Another of his songs, “The Shelter of Your Arms,” was recorded by Sammy Davis Jr., who made it the title track of a 1964 album.

In an interview quoted on Wayne Jancik’s website about one-hit wonders, Mr. Samuels said that nine years before recording “They’re Coming to Take Me Away,” he spent eight months in a psychiatric hospital.

“When I did the record, I knew it wouldn’t offend mental patients,” he said. “I would have laughed at it if I had heard it when I was in the hospital.”

His first marriage, to Rosemary Djivre, ended in divorce in 1968. He had a relationship with Petra Vesters from 1973 to 1987. In addition to his son Jason, from his relationship with Ms. Vesters (now Petra DeWall), he is survived by his second wife, Bobbie (Simon) Samuels, whom he married in 1996; a son from his first marriage, Scott; four grandchildren; and three great-grandchildren. Another son, Eric, died in 1991.

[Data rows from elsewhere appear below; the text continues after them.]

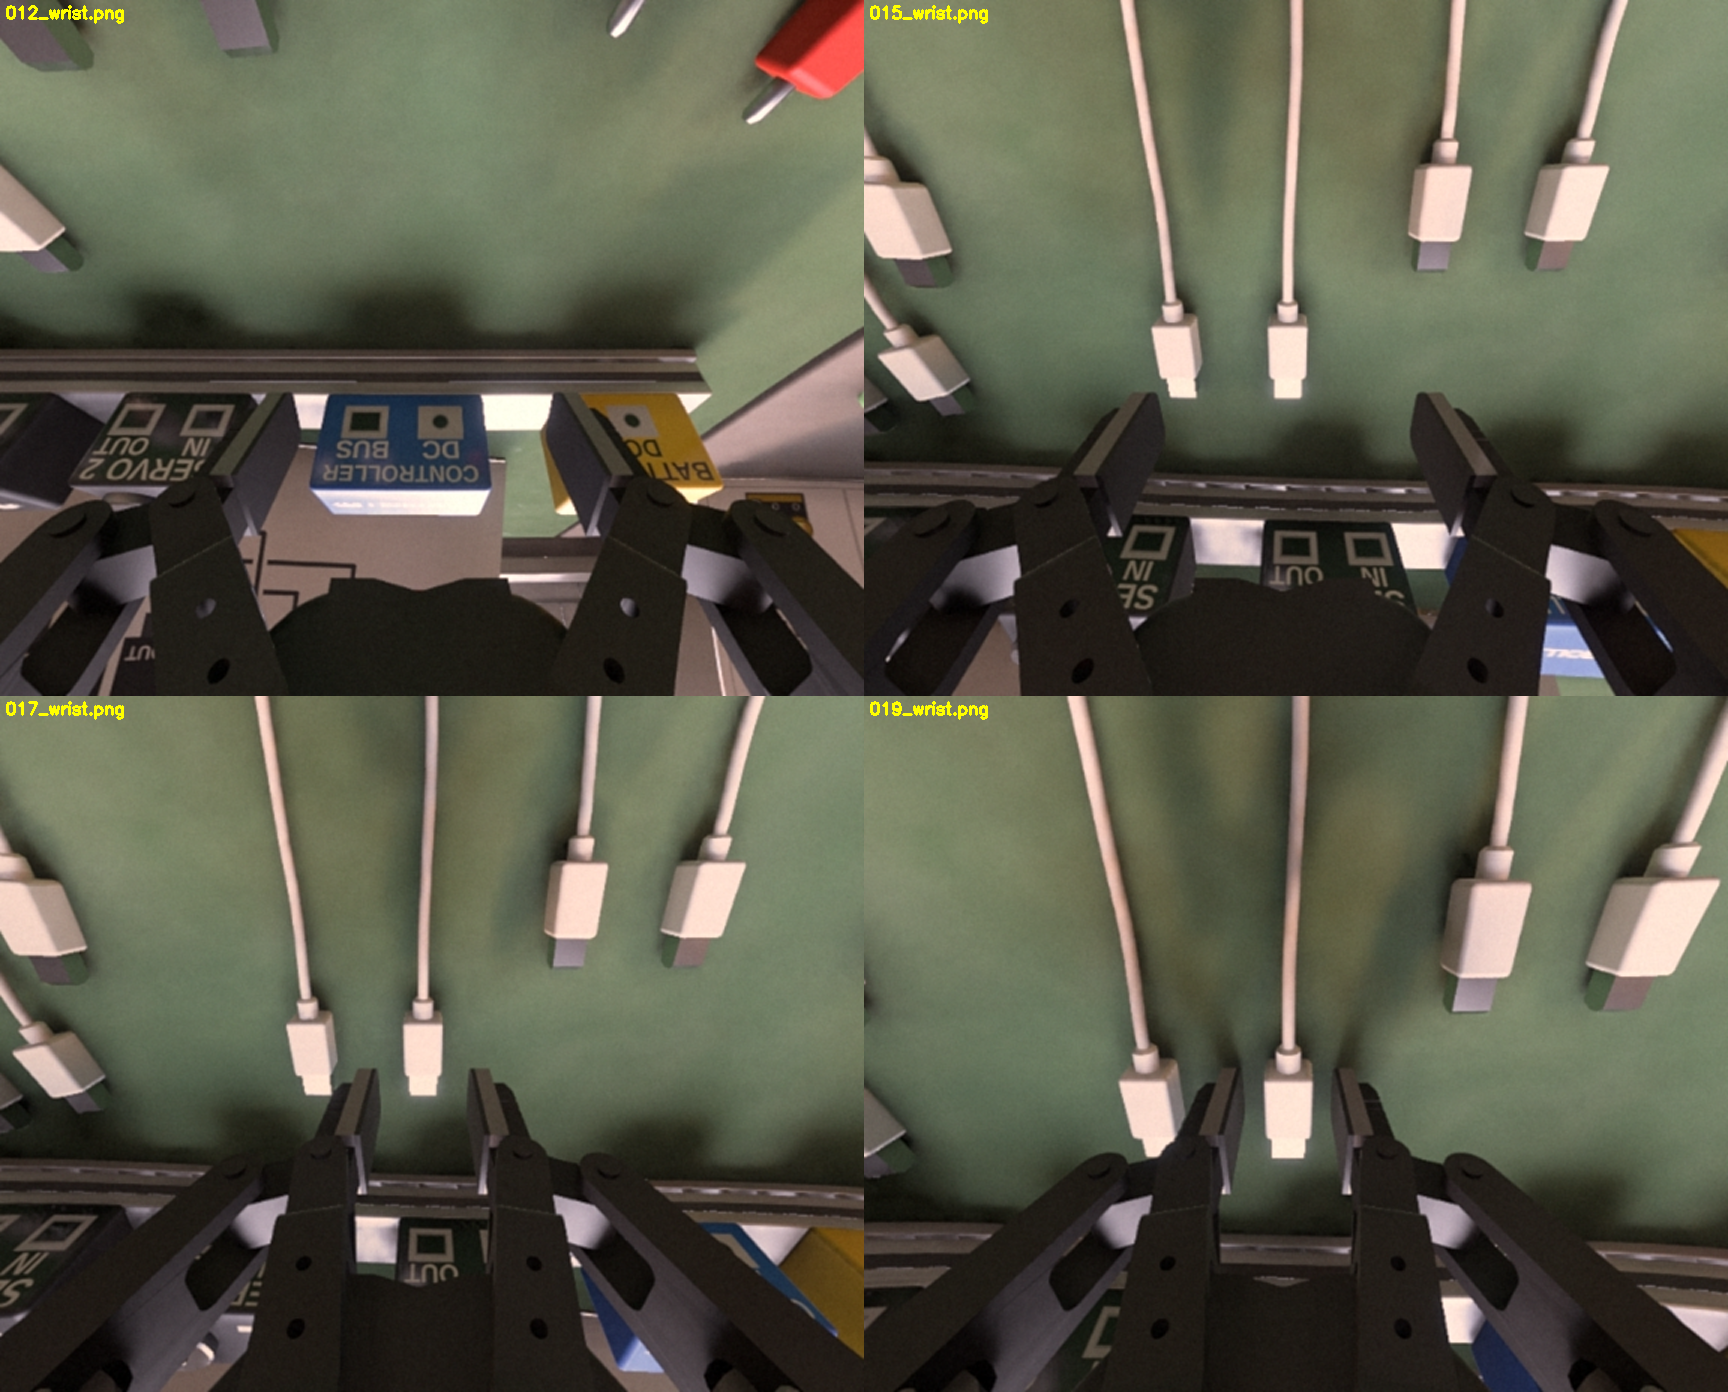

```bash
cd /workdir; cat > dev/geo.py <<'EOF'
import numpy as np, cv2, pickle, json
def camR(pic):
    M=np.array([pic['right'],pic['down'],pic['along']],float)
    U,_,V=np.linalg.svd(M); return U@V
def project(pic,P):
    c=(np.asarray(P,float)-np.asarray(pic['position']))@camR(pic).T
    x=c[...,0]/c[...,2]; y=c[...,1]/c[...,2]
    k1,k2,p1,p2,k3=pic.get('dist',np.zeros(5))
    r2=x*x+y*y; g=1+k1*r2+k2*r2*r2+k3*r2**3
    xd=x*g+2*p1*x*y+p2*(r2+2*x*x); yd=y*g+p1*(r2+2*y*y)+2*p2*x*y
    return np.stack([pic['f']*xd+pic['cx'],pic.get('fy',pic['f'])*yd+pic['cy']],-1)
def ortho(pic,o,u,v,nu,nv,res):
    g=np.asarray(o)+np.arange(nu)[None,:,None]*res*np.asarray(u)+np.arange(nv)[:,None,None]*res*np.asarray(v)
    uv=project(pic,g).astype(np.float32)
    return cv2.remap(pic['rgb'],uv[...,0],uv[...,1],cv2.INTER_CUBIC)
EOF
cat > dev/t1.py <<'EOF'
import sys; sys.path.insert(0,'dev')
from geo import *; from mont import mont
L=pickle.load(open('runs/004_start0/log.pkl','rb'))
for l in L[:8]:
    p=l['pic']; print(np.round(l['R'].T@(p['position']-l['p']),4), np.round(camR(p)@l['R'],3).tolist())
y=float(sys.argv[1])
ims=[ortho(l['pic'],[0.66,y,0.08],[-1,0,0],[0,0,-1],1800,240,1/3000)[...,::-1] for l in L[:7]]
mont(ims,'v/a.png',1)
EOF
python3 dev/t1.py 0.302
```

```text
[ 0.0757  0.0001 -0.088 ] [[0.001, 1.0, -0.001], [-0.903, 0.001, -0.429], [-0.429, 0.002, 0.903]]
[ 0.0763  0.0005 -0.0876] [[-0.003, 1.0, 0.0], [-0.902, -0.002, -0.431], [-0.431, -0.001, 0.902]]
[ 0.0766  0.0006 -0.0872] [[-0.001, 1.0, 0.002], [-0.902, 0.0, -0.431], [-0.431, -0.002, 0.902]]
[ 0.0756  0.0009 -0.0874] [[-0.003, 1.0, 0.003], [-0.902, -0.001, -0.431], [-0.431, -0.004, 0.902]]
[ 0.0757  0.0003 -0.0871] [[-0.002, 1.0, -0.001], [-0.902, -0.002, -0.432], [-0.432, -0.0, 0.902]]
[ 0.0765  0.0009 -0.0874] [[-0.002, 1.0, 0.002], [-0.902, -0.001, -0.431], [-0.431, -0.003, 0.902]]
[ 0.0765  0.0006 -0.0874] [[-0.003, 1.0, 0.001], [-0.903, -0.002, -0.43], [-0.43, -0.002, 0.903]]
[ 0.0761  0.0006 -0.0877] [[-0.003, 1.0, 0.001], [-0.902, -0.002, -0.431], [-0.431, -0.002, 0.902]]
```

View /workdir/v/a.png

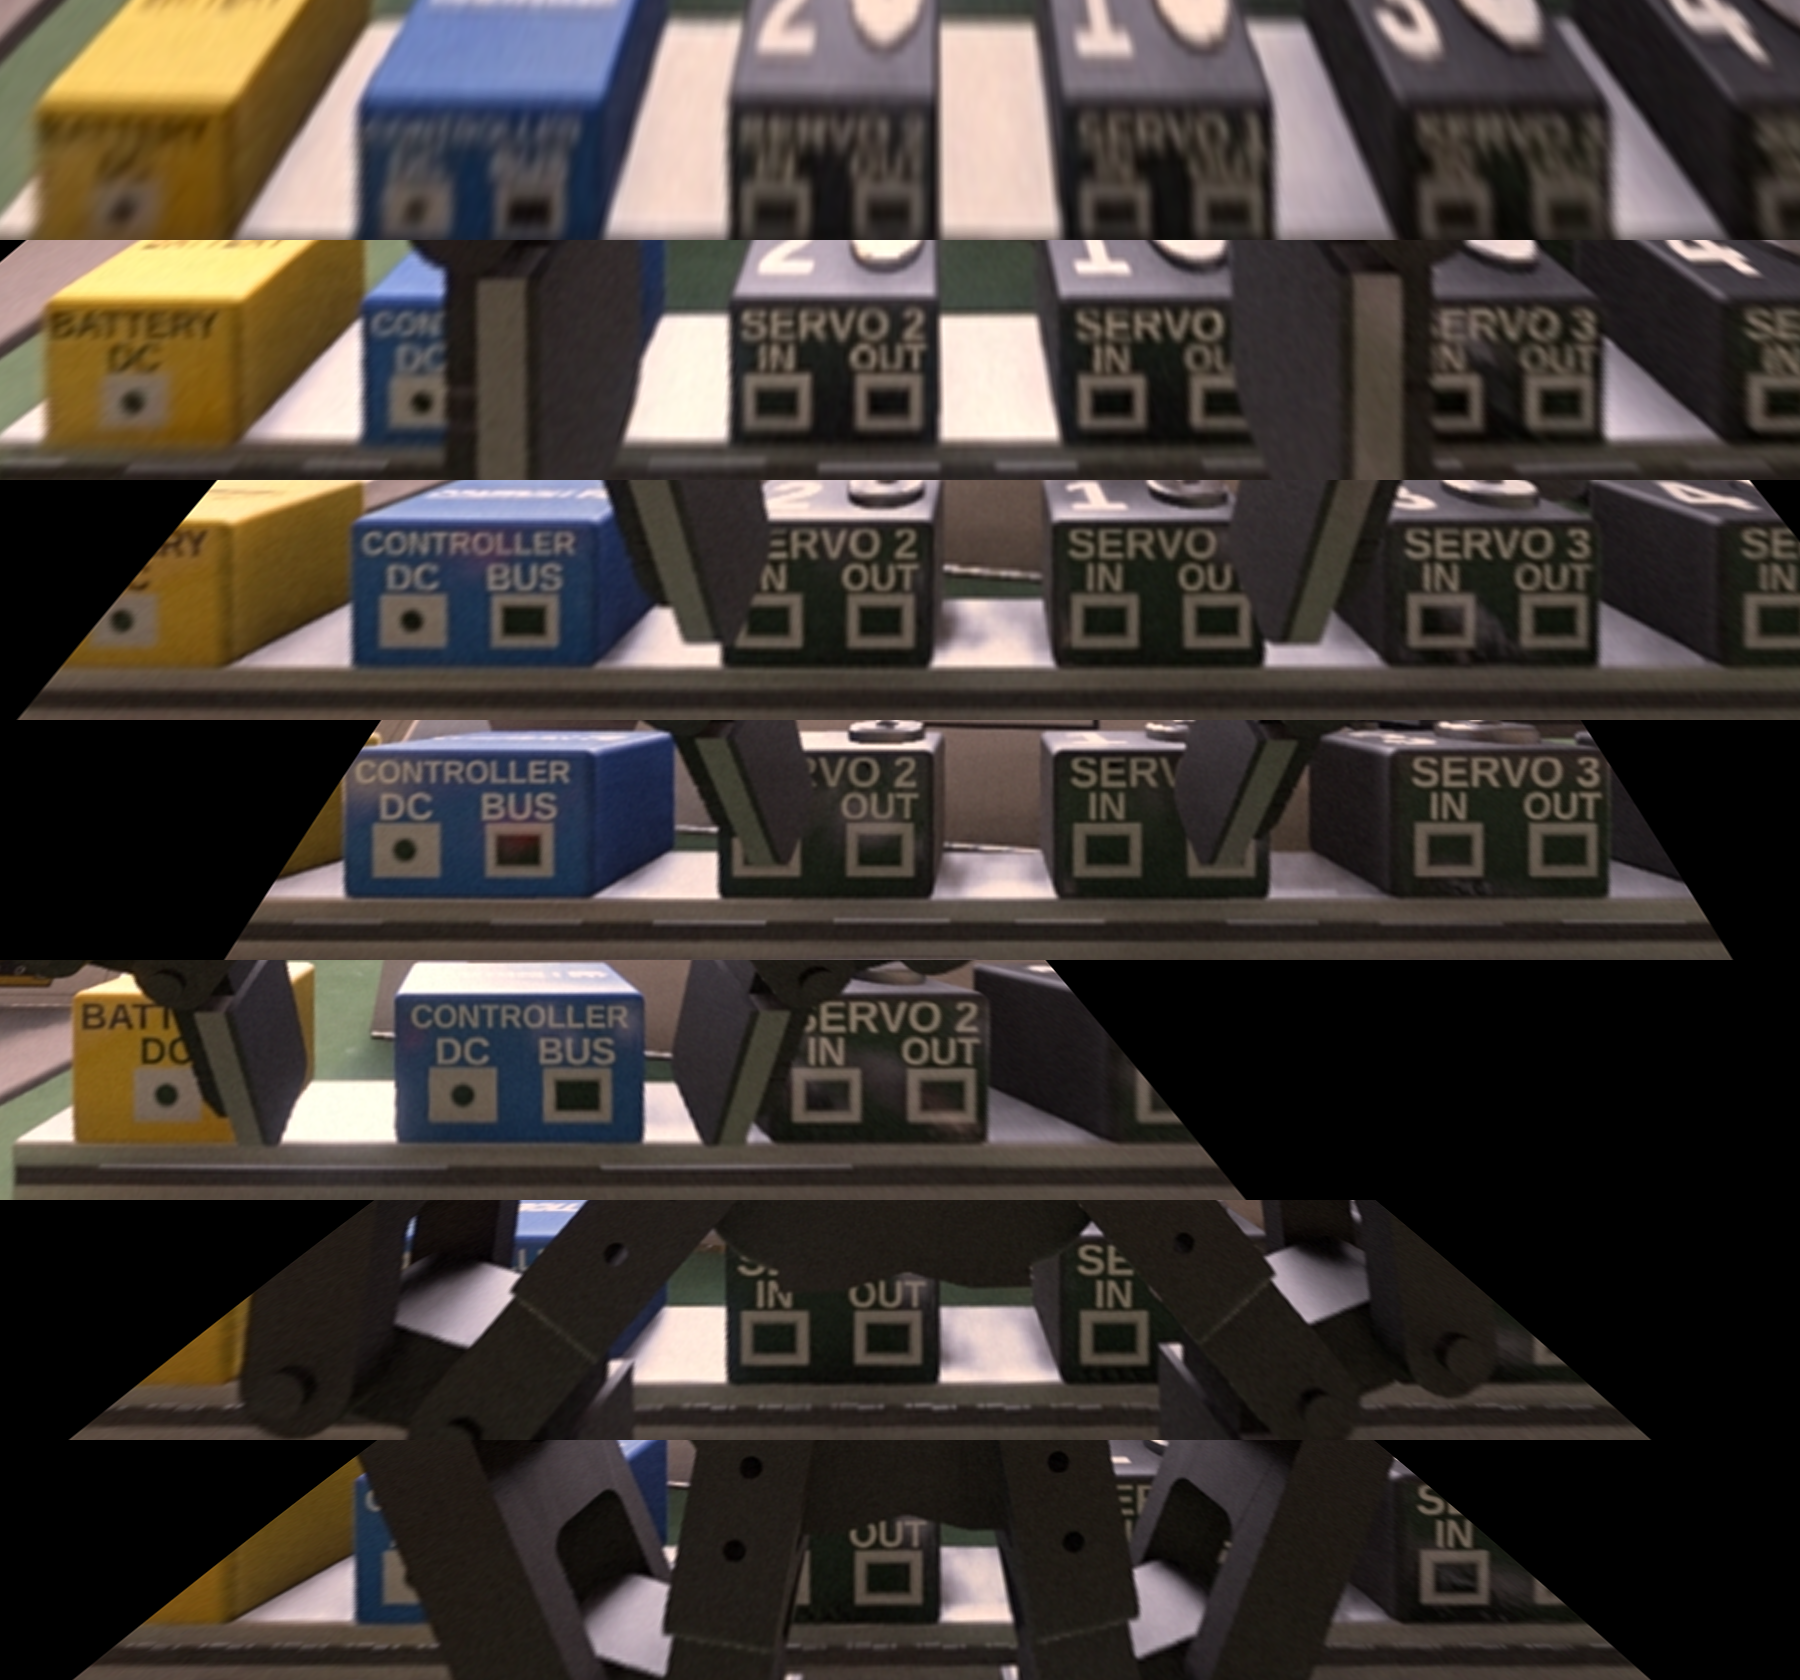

Mr. Samuels, who lived in King of Prussia, Pa., outside Philadelphia, said he made one public appearance costumed as Napoleon XIV but found the experience humiliating and didn’t repeat it. He had a long history of playing piano in bars and other venues, his son Jason said, including senior centers.

“He knew all the old standards from George Gershwin and Irving Berlin,” Jason Samuels said in a phone interview. “They loved him.”

He was getting so many bookings that he saw a business opportunity. In 1984, he formed the Jerry Samuels Agency to book other acts into retirement communities and other small venues. Bobbie Samuels joined him in the enterprise, which, Jason Samuels said, had booked some 30,000 shows in the Philadelphia area by the time they retired in 2021.